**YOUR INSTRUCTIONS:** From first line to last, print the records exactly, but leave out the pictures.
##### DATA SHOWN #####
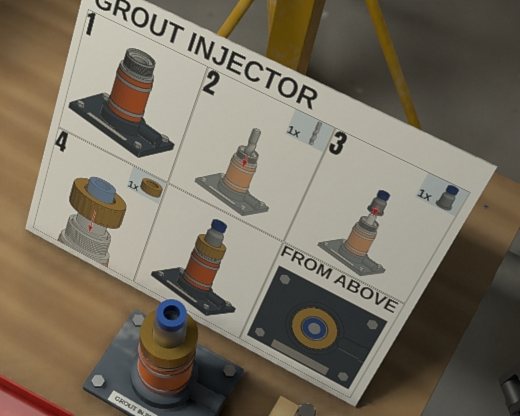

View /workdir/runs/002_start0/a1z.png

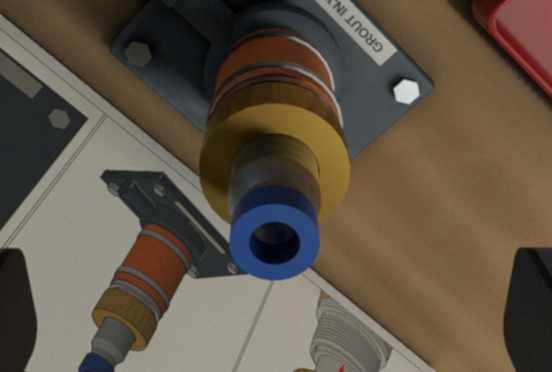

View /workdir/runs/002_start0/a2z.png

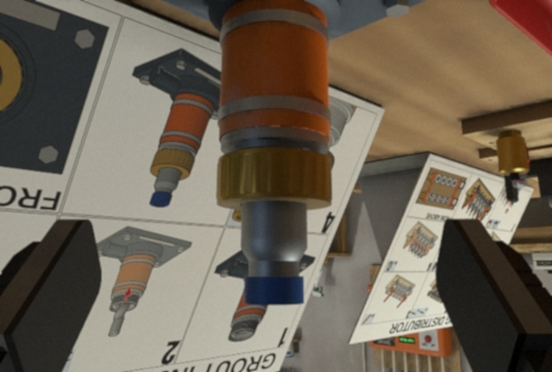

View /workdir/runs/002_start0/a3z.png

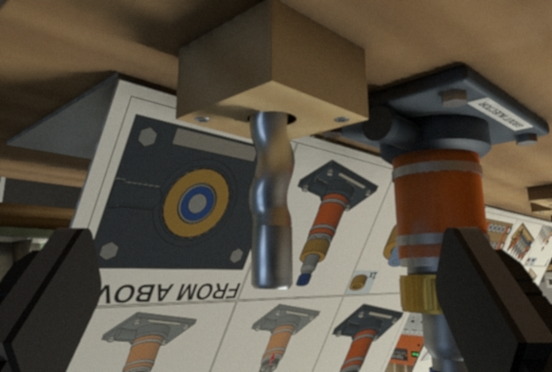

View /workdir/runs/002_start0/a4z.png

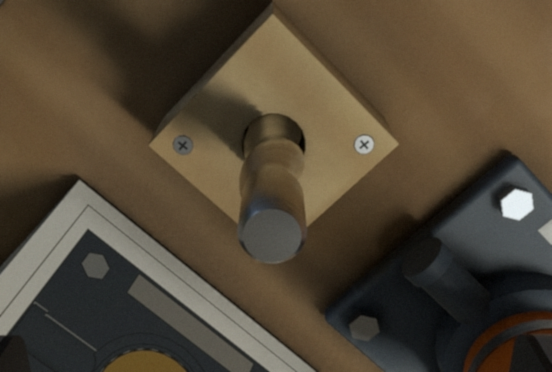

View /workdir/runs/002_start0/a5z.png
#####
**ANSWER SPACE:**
View /workdir/runs/002_start0/a1z.png


View /workdir/runs/002_start0/a2z.png


View /workdir/runs/002_start0/a3z.png


View /workdir/runs/002_start0/a4z.png


View /workdir/runs/002_start0/a5z.png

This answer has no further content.